By: Natalie Portnoy, Contributing Writer (‘25)

This past January, Seattle Public Schools filed a lawsuit against the companies behind TikTok, Instagram, Facebook, YouTube, and Snapchat, alleging that these companies are knowingly contributing to the ongoing youth mental health crisis. According to the schools, “This mental health crisis is no accident. It is the result of the Defendants’ deliberate choices and affirmative actions to design and market their social media platforms to attract youth.”

To support these claims, the schools point to research showing that social media use leads to mental and behavioral disorders such as anxiety, depression, disordered eating, and cyberbullying. The crisis has reached alarming heights in recent years; the total number of hospitalizations for psychiatric cases in the State of Washington has doubled between 2015 and 2021.

They also rely on recent testimony from social media executives who confess to the companies’ practice of intentional marketing to youths. In 2021, Frances Haugen exposed internal studies from Facebook that showed the company knew its Instagram app negatively affected teenagers.

So you might ask, what does this crisis have to do with schools? The Seattle schools claim that this mental health crisis is costing them a lot of money. To address the crises, schools now need to hire professional counselors, train teachers, as well as educate and treat students. If it wasn’t for the social media companies, this amount of money would have likely not been spent or reallocated for other funds.

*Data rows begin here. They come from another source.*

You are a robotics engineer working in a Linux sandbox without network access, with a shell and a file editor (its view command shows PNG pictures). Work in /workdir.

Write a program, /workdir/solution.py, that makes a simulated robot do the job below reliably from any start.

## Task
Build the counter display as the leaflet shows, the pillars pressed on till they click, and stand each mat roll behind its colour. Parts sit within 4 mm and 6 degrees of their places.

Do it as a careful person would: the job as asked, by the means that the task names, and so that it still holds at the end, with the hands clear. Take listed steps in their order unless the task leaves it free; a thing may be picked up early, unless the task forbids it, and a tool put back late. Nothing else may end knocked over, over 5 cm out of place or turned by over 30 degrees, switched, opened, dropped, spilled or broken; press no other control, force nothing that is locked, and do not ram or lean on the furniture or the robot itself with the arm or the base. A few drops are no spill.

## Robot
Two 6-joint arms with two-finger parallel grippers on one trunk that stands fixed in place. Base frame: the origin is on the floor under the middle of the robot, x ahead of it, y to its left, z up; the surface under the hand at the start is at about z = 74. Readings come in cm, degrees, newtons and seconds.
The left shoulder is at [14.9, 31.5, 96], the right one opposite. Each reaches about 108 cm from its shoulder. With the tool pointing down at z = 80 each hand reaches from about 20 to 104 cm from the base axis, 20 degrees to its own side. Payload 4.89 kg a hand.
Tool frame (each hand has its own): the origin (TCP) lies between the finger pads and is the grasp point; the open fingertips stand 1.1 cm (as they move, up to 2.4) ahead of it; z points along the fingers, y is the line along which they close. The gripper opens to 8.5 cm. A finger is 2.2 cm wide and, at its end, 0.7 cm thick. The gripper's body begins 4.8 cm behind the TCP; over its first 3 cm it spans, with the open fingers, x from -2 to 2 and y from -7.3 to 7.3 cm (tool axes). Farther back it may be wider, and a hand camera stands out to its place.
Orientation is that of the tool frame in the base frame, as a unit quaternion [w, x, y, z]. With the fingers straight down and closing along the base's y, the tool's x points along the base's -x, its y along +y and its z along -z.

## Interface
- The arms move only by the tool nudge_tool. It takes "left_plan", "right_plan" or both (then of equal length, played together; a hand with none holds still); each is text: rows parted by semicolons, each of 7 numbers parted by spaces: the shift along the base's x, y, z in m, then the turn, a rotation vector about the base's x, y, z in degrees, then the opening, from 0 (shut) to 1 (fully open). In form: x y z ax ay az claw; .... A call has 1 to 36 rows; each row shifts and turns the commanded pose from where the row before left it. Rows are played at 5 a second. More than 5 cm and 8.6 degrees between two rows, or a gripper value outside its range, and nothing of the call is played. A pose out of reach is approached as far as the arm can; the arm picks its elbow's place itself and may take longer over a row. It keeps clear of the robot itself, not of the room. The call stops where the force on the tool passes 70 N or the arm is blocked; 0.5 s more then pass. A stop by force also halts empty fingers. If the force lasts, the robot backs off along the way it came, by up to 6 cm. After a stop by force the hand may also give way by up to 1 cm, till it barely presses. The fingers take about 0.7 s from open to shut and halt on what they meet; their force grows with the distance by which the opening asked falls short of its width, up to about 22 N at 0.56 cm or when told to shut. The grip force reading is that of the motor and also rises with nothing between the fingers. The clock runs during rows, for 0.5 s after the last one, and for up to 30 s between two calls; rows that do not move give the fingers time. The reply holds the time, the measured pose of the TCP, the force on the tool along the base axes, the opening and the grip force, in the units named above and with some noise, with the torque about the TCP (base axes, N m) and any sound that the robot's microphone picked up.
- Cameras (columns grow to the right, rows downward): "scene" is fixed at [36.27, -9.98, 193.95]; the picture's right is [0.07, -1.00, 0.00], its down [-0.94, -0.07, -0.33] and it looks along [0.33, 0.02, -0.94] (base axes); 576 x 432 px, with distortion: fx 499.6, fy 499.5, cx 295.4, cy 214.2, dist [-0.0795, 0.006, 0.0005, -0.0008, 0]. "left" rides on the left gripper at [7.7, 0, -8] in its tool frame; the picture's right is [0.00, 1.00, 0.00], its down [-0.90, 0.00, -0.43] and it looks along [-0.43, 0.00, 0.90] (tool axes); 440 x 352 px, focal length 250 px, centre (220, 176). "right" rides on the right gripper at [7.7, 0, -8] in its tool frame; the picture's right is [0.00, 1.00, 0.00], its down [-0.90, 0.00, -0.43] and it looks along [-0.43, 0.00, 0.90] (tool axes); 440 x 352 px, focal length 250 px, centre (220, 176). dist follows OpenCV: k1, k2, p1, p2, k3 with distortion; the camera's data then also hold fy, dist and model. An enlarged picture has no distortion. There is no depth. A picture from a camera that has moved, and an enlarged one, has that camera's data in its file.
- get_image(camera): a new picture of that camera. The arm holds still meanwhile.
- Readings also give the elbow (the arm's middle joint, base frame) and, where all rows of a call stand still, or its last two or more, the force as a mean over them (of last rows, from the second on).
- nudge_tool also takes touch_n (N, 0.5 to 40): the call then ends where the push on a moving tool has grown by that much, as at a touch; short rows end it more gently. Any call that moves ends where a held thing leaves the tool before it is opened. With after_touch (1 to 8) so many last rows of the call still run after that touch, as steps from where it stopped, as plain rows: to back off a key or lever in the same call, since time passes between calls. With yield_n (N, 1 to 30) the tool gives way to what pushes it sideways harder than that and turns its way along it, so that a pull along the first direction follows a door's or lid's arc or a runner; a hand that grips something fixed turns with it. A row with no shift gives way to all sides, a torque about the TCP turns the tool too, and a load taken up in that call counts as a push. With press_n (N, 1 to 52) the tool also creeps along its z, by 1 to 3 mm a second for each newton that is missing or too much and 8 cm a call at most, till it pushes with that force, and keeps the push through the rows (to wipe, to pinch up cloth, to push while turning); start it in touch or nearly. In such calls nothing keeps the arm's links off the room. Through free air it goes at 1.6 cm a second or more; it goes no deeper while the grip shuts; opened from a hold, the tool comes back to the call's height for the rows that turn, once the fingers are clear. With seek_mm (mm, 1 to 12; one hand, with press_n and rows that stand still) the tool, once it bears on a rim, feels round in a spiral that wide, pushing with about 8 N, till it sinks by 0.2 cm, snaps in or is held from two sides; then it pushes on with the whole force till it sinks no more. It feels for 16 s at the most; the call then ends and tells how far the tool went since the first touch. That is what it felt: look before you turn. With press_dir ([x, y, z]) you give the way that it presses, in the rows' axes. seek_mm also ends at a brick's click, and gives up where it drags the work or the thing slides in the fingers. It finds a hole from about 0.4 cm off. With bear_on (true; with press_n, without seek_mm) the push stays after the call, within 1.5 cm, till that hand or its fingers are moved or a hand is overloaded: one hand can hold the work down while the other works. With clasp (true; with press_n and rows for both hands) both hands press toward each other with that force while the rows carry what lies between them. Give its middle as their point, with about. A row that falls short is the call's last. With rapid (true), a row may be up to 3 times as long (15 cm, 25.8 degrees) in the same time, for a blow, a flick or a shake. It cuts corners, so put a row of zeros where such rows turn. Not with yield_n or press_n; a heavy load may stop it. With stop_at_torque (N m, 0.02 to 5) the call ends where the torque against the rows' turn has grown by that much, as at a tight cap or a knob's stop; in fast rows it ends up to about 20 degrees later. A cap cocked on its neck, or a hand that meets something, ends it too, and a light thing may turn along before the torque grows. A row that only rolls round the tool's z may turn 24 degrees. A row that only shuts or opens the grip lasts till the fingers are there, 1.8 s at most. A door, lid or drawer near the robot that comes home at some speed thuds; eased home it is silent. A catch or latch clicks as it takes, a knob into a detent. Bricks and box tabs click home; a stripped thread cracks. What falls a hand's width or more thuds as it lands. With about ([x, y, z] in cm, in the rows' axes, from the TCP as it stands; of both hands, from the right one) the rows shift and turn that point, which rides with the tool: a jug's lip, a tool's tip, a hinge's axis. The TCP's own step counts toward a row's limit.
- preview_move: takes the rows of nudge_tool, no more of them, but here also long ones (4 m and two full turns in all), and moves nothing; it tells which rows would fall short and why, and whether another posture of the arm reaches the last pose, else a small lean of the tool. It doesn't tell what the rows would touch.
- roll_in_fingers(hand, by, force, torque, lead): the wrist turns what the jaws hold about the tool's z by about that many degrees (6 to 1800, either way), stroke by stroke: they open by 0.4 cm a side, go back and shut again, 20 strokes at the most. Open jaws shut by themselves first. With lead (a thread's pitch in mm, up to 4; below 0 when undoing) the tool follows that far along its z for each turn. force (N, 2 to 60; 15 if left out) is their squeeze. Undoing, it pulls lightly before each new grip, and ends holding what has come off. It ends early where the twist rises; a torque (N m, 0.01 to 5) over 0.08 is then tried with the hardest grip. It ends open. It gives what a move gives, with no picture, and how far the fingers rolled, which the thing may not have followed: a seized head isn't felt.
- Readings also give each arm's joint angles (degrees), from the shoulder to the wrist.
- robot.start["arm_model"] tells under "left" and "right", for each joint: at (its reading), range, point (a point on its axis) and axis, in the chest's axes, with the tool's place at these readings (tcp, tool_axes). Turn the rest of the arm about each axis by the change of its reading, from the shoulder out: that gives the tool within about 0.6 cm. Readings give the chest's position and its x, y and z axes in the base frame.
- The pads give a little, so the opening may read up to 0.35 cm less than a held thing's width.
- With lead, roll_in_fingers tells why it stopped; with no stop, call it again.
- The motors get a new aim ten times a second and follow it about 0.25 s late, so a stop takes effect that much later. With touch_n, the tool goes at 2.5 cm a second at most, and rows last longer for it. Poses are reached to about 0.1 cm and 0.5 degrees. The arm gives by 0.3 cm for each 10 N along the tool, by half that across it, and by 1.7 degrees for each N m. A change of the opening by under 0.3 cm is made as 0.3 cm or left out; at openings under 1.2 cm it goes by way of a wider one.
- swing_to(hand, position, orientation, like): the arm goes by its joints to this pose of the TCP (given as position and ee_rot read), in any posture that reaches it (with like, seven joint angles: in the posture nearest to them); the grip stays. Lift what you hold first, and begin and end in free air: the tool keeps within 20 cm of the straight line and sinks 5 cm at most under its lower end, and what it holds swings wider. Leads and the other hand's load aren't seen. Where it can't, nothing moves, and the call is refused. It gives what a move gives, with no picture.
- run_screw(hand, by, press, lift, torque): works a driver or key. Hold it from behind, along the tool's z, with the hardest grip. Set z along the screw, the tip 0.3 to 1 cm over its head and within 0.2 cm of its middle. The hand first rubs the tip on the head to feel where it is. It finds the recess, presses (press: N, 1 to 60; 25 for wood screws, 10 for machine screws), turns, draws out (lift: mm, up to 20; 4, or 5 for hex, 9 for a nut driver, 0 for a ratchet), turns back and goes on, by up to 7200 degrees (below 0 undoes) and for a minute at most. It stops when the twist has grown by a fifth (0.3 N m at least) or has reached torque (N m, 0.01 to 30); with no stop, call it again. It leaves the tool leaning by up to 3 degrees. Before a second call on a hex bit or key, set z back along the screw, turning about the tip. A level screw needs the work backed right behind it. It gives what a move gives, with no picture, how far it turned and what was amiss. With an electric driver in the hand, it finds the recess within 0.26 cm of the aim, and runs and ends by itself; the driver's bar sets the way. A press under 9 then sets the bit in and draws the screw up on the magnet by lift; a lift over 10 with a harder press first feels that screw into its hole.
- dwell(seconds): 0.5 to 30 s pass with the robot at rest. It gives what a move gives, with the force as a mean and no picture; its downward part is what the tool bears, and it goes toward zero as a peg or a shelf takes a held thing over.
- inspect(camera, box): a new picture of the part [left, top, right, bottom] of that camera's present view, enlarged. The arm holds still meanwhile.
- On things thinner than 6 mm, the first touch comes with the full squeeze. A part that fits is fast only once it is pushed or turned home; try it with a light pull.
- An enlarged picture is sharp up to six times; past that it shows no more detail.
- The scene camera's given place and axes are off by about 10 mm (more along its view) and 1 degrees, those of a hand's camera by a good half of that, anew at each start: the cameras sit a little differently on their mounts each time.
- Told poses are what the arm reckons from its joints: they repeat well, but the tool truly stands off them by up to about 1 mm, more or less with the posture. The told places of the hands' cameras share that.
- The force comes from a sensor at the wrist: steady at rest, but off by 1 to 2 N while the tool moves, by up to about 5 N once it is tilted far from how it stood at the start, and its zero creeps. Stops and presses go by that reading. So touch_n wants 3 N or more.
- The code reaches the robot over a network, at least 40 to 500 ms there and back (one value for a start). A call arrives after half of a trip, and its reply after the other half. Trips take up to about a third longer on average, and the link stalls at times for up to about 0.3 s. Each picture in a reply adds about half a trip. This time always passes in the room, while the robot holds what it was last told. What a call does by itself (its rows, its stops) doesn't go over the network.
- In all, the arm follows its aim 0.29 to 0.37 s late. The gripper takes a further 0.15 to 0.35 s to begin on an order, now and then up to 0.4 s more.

Chatham School District in New Jersey is also suing social media corporations over the crisis, voicing the same grievances as Seattle. The social media companies claim that they’ve taken steps to keep young people safe on their platforms, such as adding age restriction requirements. English teacher and Co-Chair of the Wyckoff Stigma Free Committee Mrs. Patrickio expresses her opinion on the lawsuit and its application to Indian Hills Students. “The lawsuit is a stand that needs to be taken and, quite frankly, there should be a class action suit on behalf of all school districts in the United States. The Seattle school district is treating it appropriately because they are trusted educational professionals who have seen the effects firsthand on the academic side and the social and emotional side of students.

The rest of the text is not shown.